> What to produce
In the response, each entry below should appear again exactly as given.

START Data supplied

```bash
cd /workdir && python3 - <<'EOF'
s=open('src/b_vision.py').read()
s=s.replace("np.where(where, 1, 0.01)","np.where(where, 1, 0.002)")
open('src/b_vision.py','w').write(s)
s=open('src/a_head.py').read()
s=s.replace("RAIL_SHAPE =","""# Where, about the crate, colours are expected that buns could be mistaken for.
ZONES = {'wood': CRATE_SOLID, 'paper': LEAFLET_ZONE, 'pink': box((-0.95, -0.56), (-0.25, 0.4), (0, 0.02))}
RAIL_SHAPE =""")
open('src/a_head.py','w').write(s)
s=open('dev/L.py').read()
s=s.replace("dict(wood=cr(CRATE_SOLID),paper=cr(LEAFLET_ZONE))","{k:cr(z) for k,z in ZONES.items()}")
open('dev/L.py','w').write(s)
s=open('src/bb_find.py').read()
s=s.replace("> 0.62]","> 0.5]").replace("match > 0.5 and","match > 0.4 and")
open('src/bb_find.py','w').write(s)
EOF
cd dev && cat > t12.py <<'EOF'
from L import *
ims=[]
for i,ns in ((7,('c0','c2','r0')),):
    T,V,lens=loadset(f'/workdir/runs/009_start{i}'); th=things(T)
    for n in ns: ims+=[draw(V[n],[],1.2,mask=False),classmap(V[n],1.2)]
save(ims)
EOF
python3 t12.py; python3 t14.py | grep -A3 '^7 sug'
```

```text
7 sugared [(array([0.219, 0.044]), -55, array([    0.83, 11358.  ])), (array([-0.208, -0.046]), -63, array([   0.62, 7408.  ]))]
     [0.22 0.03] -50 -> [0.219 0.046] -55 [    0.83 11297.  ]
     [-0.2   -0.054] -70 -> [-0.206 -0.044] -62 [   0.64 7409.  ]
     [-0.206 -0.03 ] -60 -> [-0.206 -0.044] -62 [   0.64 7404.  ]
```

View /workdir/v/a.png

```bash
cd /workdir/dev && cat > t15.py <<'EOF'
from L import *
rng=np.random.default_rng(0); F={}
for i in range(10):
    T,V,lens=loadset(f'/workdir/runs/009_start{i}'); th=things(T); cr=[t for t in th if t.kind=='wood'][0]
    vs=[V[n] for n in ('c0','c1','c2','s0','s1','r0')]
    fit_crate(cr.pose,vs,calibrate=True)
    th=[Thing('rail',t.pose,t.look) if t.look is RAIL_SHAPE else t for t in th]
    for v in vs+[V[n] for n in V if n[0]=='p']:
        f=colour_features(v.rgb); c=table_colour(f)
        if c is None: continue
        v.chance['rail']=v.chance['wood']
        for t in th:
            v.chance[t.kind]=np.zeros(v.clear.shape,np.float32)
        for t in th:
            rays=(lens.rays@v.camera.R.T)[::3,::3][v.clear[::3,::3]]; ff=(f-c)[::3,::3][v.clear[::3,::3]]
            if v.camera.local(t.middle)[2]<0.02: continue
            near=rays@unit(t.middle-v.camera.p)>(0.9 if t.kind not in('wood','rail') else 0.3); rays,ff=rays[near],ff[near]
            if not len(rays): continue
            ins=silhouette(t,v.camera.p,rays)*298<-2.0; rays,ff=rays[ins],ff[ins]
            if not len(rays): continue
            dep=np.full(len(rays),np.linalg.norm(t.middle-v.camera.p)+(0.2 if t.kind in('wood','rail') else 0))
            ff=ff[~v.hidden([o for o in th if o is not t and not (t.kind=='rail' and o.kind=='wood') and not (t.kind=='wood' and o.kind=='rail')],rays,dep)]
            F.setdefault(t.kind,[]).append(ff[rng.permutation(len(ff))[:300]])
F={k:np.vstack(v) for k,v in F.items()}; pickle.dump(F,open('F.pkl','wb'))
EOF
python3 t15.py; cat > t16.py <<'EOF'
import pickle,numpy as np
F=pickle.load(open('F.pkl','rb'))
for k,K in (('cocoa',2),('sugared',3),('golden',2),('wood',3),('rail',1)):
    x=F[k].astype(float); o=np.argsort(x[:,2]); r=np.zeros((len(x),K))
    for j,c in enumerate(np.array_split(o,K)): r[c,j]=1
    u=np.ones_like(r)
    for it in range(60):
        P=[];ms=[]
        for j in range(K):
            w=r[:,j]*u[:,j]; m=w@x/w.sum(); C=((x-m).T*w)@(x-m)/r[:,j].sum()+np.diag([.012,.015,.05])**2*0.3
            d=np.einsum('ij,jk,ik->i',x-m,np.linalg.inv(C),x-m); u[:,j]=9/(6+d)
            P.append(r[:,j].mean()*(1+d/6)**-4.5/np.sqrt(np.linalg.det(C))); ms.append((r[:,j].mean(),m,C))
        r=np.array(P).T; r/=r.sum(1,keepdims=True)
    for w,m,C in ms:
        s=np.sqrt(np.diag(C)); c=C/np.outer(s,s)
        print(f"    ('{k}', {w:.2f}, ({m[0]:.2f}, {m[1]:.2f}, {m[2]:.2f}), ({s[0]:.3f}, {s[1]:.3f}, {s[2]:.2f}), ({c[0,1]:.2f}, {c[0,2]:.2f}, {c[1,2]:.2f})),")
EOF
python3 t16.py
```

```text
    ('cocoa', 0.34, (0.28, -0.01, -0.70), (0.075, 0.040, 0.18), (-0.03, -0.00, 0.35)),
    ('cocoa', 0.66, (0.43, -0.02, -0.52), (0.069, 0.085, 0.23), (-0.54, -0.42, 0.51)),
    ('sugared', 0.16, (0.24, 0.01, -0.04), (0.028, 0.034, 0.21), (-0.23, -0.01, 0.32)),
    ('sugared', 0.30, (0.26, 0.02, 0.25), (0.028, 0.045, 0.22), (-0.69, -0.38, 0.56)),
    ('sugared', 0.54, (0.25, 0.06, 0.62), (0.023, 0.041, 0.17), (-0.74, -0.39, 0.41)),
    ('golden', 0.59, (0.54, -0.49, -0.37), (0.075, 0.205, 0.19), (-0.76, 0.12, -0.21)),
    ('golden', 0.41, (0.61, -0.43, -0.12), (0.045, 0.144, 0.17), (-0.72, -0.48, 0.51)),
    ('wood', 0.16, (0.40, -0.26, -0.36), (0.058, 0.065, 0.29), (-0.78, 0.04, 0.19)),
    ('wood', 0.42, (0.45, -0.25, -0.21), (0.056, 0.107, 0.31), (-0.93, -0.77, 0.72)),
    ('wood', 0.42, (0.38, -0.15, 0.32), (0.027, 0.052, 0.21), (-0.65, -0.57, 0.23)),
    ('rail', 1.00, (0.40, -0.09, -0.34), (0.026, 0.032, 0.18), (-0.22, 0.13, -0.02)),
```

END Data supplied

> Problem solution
```bash
cd /workdir && python3 - <<'EOF'
s=open('src/b_vision.py').read()
s=s.replace("np.where(where, 1, 0.01)","np.where(where, 1, 0.002)")
open('src/b_vision.py','w').write(s)
s=open('src/a_head.py').read()
s=s.replace("RAIL_SHAPE =","""# Where, about the crate, colours are expected that buns could be mistaken for.
ZONES = {'wood': CRATE_SOLID, 'paper': LEAFLET_ZONE, 'pink': box((-0.95, -0.56), (-0.25, 0.4), (0, 0.02))}
RAIL_SHAPE =""")
open('src/a_head.py','w').write(s)
s=open('dev/L.py').read()
s=s.replace("dict(wood=cr(CRATE_SOLID),paper=cr(LEAFLET_ZONE))","{k:cr(z) for k,z in ZONES.items()}")
open('dev/L.py','w').write(s)
s=open('src/bb_find.py').read()
s=s.replace("> 0.62]","> 0.5]").replace("match > 0.5 and","match > 0.4 and")
open('src/bb_find.py','w').write(s)
EOF
cd dev && cat > t12.py <<'EOF'
from L import *
ims=[]
for i,ns in ((7,('c0','c2','r0')),):
    T,V,lens=loadset(f'/workdir/runs/009_start{i}'); th=things(T)
    for n in ns: ims+=[draw(V[n],[],1.2,mask=False),classmap(V[n],1.2)]
save(ims)
EOF
python3 t12.py; python3 t14.py | grep -A3 '^7 sug'
```

```text
7 sugared [(array([0.219, 0.044]), -55, array([    0.83, 11358.  ])), (array([-0.208, -0.046]), -63, array([   0.62, 7408.  ]))]
     [0.22 0.03] -50 -> [0.219 0.046] -55 [    0.83 11297.  ]
     [-0.2   -0.054] -70 -> [-0.206 -0.044] -62 [   0.64 7409.  ]
     [-0.206 -0.03 ] -60 -> [-0.206 -0.044] -62 [   0.64 7404.  ]
```

View /workdir/v/a.png

```bash
cd /workdir/dev && cat > t15.py <<'EOF'
from L import *
rng=np.random.default_rng(0); F={}
for i in range(10):
    T,V,lens=loadset(f'/workdir/runs/009_start{i}'); th=things(T); cr=[t for t in th if t.kind=='wood'][0]
    vs=[V[n] for n in ('c0','c1','c2','s0','s1','r0')]
    fit_crate(cr.pose,vs,calibrate=True)
    th=[Thing('rail',t.pose,t.look) if t.look is RAIL_SHAPE else t for t in th]
    for v in vs+[V[n] for n in V if n[0]=='p']:
        f=colour_features(v.rgb); c=table_colour(f)
        if c is None: continue
        v.chance['rail']=v.chance['wood']
        for t in th:
            v.chance[t.kind]=np.zeros(v.clear.shape,np.float32)
        for t in th:
            rays=(lens.rays@v.camera.R.T)[::3,::3][v.clear[::3,::3]]; ff=(f-c)[::3,::3][v.clear[::3,::3]]
            if v.camera.local(t.middle)[2]<0.02: continue
            near=rays@unit(t.middle-v.camera.p)>(0.9 if t.kind not in('wood','rail') else 0.3); rays,ff=rays[near],ff[near]
            if not len(rays): continue
            ins=silhouette(t,v.camera.p,rays)*298<-2.0; rays,ff=rays[ins],ff[ins]
            if not len(rays): continue
            dep=np.full(len(rays),np.linalg.norm(t.middle-v.camera.p)+(0.2 if t.kind in('wood','rail') else 0))
            ff=ff[~v.hidden([o for o in th if o is not t and not (t.kind=='rail' and o.kind=='wood') and not (t.kind=='wood' and o.kind=='rail')],rays,dep)]
            F.setdefault(t.kind,[]).append(ff[rng.permutation(len(ff))[:300]])
F={k:np.vstack(v) for k,v in F.items()}; pickle.dump(F,open('F.pkl','wb'))
EOF
python3 t15.py; cat > t16.py <<'EOF'
import pickle,numpy as np
F=pickle.load(open('F.pkl','rb'))
for k,K in (('cocoa',2),('sugared',3),('golden',2),('wood',3),('rail',1)):
    x=F[k].astype(float); o=np.argsort(x[:,2]); r=np.zeros((len(x),K))
    for j,c in enumerate(np.array_split(o,K)): r[c,j]=1
    u=np.ones_like(r)
    for it in range(60):
        P=[];ms=[]
        for j in range(K):
            w=r[:,j]*u[:,j]; m=w@x/w.sum(); C=((x-m).T*w)@(x-m)/r[:,j].sum()+np.diag([.012,.015,.05])**2*0.3
            d=np.einsum('ij,jk,ik->i',x-m,np.linalg.inv(C),x-m); u[:,j]=9/(6+d)
            P.append(r[:,j].mean()*(1+d/6)**-4.5/np.sqrt(np.linalg.det(C))); ms.append((r[:,j].mean(),m,C))
        r=np.array(P).T; r/=r.sum(1,keepdims=True)
    for w,m,C in ms:
        s=np.sqrt(np.diag(C)); c=C/np.outer(s,s)
        print(f"    ('{k}', {w:.2f}, ({m[0]:.2f}, {m[1]:.2f}, {m[2]:.2f}), ({s[0]:.3f}, {s[1]:.3f}, {s[2]:.2f}), ({c[0,1]:.2f}, {c[0,2]:.2f}, {c[1,2]:.2f})),")
EOF
python3 t16.py
```

```text
    ('cocoa', 0.34, (0.28, -0.01, -0.70), (0.075, 0.040, 0.18), (-0.03, -0.00, 0.35)),
    ('cocoa', 0.66, (0.43, -0.02, -0.52), (0.069, 0.085, 0.23), (-0.54, -0.42, 0.51)),
    ('sugared', 0.16, (0.24, 0.01, -0.04), (0.028, 0.034, 0.21), (-0.23, -0.01, 0.32)),
    ('sugared', 0.30, (0.26, 0.02, 0.25), (0.028, 0.045, 0.22), (-0.69, -0.38, 0.56)),
    ('sugared', 0.54, (0.25, 0.06, 0.62), (0.023, 0.041, 0.17), (-0.74, -0.39, 0.41)),
    ('golden', 0.59, (0.54, -0.49, -0.37), (0.075, 0.205, 0.19), (-0.76, 0.12, -0.21)),
    ('golden', 0.41, (0.61, -0.43, -0.12), (0.045, 0.144, 0.17), (-0.72, -0.48, 0.51)),
    ('wood', 0.16, (0.40, -0.26, -0.36), (0.058, 0.065, 0.29), (-0.78, 0.04, 0.19)),
    ('wood', 0.42, (0.45, -0.25, -0.21), (0.056, 0.107, 0.31), (-0.93, -0.77, 0.72)),
    ('wood', 0.42, (0.38, -0.15, 0.32), (0.027, 0.052, 0.21), (-0.65, -0.57, 0.23)),
    ('rail', 1.00, (0.40, -0.09, -0.34), (0.026, 0.032, 0.18), (-0.22, 0.13, -0.02)),
```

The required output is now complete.